Mechanically‐Enhanced, Single‐Phased, and Triple‐Conducting Air Electrode for Robust Oxygen‐Ion and Proton Conducting Ceramic Cells

Abstract Reversible proton‐conducting fuel cells (Re‐PCFCs) are poised to become the next generation of solid‐state ionic devices for direct conversion between hydrogen and electricity. However, their commercialization has been hindered by the absence of a high‐performance triple‐conducting air electrode that combines excellent electrochemical activity with superior mechanical robustness. Here, a robust single‐phased air electrode is successfully developed with its mechanical strength and electrochemical activity greatly co‐enhanced, by employing high valence Nb doping to stabilize the cubic perovskite lattice of pristine BaCe 0.2 Fe 0.8 O 3‐δ . The resulting BaCe 0.1 Fe 0.8 Nb 0.1 O 3‐δ (BCFNb) air electrode demonstrates exceptional mechanical properties in terms of Young's modulus (by 47%) and fracture toughness (by 67%).
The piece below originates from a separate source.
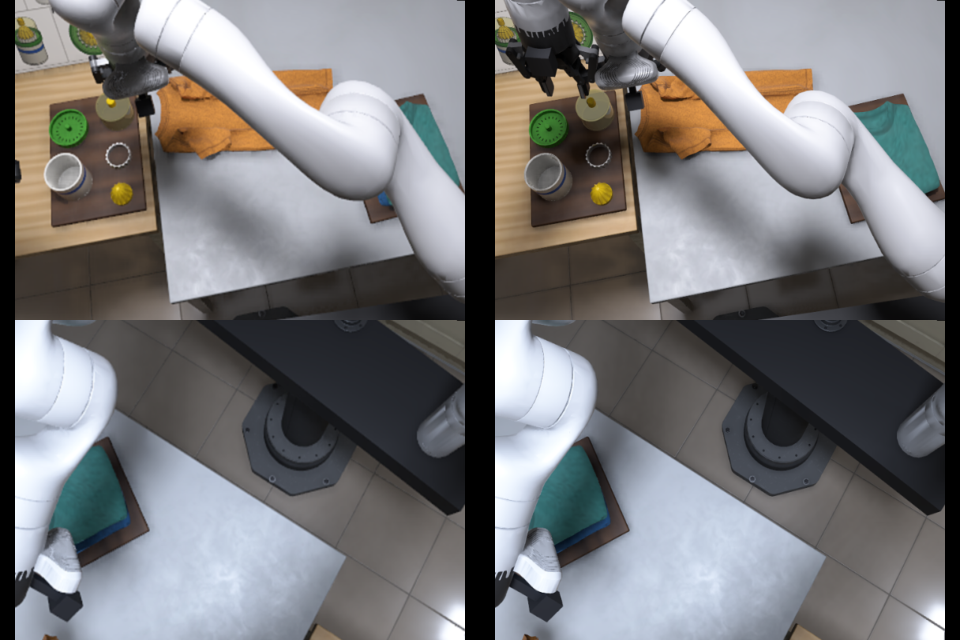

Meanwhile, the distribution of relaxation times (DRT) and Oxygen temperature‐programmed desorption (O 2 ‐TPD) characterization reveals the enhanced oxygen mobility, surface exchange kinetics, and the mixed conductivity of oxygen ions and protons that synergistically resulted in the remarkably enhanced electrochemical activity—only a low area‐specific resistances of 0.262 Ω·cm 2 at 550 °C, translated into a high power densities of 1.091 W cm − 2 at 650 °C with degradation rates <0.005 mV h − ¹ in fuel cell mode and 0.14 mV h − ¹ in electrolytic mode at 550 °C. These results highlight the potential of single‐phased perovskite as air electrode for mechanically and electrochemically robust Re‐PCFCs.